Background: Despite dramatic increases in survival over the last decade, research shows that symptom burden, functional status, and quality of life (QoL) outcomes for individuals diagnosed with multiple myeloma (i.e., myeloma) are near the worst among all cancer patients. With improved treatments, median survival is now greater than 10 years for some subsets of myeloma patients. There is a limited understanding of how longer-term survival coupled with continued disease and treatment side effects affect myeloma patients. The purpose of this project is to address critical gaps in knowledge by describing symptom prevalence, severity, and clusters, functional status, and overall QoL among a cohort of myeloma patients. Methods: In this cross-sectional study, 400 myeloma patients diagnosed in or after the year 2000 will be identified through the Duke Cancer Institute Tumor Registry.
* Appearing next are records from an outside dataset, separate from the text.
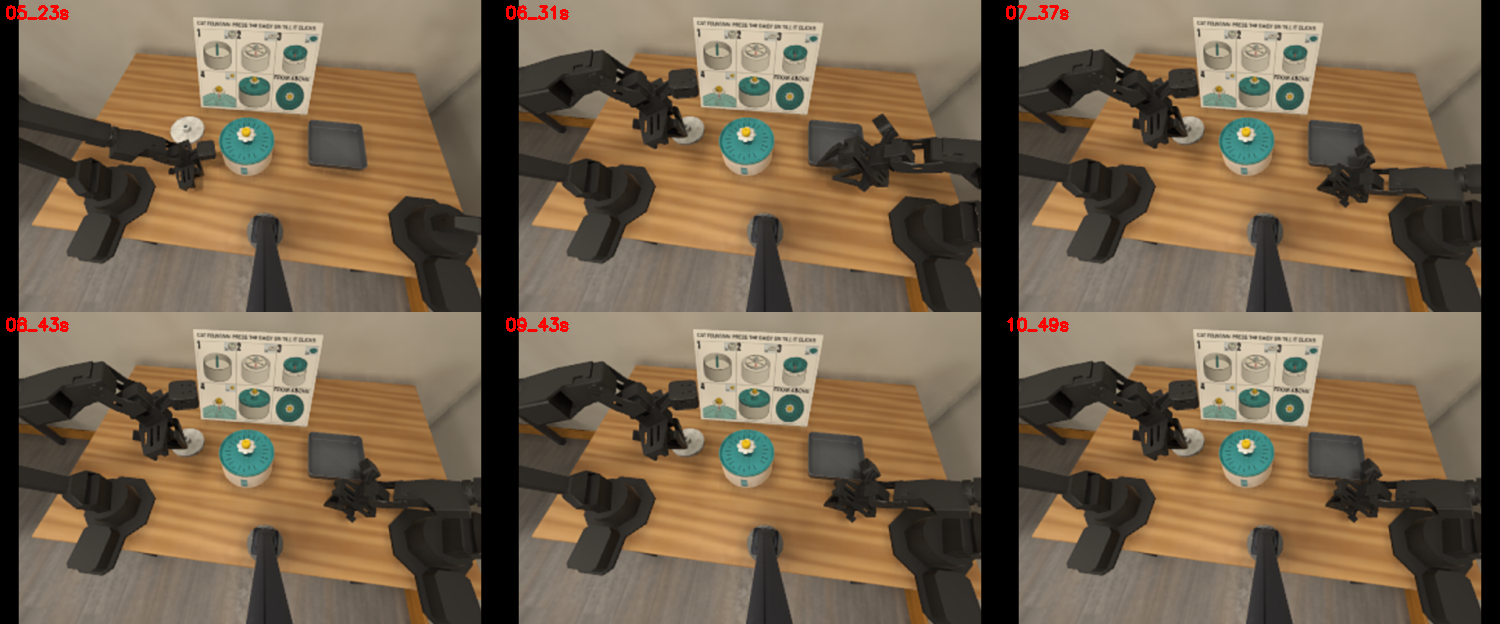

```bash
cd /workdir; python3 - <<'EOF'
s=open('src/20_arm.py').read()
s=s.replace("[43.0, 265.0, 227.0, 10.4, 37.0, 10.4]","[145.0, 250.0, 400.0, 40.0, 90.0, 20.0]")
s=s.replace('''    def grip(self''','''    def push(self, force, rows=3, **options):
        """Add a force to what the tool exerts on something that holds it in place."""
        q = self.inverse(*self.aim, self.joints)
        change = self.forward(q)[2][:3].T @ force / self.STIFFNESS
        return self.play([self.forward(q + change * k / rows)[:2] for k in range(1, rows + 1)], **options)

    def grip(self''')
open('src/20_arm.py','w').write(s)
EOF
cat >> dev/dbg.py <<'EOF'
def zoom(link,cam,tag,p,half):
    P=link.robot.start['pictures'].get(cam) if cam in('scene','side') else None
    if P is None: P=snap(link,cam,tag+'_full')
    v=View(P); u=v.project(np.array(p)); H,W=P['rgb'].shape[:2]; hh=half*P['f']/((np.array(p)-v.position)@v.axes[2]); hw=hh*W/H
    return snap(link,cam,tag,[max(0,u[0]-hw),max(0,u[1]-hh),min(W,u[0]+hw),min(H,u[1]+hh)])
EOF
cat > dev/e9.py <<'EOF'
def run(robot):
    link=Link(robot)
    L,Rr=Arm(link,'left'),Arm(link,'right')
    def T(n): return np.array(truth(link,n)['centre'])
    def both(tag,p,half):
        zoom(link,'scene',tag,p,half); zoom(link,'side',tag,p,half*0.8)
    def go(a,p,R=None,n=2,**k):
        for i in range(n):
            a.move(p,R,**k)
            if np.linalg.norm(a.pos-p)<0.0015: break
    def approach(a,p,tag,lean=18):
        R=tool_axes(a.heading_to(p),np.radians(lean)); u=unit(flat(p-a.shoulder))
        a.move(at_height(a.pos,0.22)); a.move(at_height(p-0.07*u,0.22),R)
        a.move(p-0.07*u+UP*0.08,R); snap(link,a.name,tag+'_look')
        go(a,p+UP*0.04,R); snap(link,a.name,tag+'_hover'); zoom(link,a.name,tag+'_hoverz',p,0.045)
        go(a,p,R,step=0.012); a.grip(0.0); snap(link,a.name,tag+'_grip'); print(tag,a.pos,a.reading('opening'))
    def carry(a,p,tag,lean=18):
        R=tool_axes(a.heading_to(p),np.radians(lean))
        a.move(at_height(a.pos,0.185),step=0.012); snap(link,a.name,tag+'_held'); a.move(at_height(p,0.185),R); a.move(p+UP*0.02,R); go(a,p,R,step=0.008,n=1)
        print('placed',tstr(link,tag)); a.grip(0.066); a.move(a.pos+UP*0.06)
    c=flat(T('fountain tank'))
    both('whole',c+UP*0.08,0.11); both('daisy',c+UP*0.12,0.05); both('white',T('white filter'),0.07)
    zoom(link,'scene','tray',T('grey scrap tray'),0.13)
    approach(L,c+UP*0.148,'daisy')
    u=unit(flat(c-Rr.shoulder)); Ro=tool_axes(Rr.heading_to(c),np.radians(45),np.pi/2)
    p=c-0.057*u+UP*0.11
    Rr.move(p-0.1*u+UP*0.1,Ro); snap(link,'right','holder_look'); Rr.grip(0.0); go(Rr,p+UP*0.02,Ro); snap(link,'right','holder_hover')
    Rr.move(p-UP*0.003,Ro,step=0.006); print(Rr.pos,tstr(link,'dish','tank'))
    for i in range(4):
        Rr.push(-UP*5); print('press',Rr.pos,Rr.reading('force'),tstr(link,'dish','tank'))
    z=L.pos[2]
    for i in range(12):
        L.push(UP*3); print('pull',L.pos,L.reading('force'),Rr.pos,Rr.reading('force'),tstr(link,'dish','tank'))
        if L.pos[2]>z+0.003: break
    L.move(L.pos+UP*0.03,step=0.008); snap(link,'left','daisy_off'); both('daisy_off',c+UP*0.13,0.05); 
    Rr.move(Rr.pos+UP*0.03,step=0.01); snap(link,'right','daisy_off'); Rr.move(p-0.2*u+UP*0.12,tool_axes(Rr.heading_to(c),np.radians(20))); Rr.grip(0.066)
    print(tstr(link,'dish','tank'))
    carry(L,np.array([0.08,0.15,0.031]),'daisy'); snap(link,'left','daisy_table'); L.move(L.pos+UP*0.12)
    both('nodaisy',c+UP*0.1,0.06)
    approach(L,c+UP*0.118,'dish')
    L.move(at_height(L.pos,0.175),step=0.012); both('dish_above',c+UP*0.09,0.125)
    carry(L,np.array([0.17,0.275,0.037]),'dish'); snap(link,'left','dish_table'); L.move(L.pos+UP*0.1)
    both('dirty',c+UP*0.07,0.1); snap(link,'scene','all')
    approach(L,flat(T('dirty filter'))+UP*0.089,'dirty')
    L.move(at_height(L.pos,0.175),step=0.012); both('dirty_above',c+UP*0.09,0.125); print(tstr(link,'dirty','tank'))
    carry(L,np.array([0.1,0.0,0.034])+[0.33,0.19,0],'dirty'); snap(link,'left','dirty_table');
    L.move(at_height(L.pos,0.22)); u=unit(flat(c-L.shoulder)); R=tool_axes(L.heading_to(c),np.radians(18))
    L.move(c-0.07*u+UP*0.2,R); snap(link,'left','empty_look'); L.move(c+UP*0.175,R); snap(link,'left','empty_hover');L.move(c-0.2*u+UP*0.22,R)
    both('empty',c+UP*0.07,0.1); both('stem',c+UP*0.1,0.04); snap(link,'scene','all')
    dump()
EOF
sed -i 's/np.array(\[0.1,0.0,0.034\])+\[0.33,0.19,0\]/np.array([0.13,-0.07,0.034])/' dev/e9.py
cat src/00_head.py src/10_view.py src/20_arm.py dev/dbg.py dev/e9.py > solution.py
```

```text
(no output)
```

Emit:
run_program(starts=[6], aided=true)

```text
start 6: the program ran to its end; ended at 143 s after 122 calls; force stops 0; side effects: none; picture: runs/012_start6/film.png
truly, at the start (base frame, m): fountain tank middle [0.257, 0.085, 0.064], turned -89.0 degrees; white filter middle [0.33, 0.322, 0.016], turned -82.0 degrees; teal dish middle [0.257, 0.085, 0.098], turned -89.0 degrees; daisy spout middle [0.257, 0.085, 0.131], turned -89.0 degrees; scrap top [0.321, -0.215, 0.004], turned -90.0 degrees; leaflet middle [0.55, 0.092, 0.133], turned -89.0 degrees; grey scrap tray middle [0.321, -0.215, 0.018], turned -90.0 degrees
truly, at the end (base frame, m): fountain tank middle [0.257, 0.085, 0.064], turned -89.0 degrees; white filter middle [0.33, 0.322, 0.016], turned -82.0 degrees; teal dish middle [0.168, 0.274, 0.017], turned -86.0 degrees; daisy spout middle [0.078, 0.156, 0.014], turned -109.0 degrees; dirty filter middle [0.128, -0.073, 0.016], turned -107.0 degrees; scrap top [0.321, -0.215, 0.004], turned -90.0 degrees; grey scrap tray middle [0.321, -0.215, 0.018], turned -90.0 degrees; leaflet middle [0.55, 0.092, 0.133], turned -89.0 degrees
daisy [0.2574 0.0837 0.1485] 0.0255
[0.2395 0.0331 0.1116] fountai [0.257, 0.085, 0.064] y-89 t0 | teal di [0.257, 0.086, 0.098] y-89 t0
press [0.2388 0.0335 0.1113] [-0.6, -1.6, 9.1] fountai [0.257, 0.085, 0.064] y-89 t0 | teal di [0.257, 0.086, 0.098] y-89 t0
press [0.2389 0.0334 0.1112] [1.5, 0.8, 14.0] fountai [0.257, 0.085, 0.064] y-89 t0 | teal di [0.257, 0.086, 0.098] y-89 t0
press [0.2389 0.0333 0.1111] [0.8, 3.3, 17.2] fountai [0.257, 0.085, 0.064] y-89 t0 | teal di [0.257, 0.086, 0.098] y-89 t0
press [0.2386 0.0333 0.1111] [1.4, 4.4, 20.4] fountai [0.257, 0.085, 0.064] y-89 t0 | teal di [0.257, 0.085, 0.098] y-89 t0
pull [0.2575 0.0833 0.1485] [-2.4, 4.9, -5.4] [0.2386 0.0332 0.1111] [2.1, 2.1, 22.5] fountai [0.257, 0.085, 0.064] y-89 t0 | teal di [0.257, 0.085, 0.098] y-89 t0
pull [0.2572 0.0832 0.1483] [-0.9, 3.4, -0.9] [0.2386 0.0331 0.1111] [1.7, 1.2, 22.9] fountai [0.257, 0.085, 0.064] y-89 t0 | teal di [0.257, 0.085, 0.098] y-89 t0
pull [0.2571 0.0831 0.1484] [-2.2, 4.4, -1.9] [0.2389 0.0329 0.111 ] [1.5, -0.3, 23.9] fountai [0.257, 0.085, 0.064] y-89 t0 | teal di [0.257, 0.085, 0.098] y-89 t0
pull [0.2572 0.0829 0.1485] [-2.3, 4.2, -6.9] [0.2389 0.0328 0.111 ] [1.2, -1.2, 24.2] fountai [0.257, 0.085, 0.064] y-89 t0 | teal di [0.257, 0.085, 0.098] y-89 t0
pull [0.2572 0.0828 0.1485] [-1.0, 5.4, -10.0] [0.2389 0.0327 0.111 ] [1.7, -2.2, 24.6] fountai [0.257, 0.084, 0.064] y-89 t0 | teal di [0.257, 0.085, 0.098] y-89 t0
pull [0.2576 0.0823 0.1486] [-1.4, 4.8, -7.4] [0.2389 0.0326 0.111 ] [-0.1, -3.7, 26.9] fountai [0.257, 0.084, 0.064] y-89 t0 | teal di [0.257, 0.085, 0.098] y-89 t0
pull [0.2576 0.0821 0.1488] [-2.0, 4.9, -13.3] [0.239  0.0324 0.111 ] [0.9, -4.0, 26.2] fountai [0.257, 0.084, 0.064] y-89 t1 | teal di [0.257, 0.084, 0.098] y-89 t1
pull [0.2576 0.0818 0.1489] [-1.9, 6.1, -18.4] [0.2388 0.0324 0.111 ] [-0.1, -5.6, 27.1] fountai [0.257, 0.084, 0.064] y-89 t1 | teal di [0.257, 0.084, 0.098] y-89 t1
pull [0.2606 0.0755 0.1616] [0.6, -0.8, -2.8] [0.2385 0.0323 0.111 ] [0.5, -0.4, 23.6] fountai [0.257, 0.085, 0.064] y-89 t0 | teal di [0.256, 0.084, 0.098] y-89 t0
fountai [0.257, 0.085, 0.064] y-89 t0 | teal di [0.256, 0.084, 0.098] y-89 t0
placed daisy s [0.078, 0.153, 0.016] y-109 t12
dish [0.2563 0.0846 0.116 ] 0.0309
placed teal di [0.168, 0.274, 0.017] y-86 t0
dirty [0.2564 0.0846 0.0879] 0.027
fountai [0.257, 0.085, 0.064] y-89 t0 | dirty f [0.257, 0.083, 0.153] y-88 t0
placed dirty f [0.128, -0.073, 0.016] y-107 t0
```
Potential participants will be contacted through postal mailings and email and asked to complete self-report survey on personal and disease characteristics, symptom burden, functional status, and QoL. Additional diagnosis and treatment variables will be abstracted from the electronic health record. The first study aim is to characterize symptom burden, functional status, and QoL in this cohort. This will involve summarizing outcomes and identifying symptom clusters and will provide unique insights into the experiences of myeloma patients.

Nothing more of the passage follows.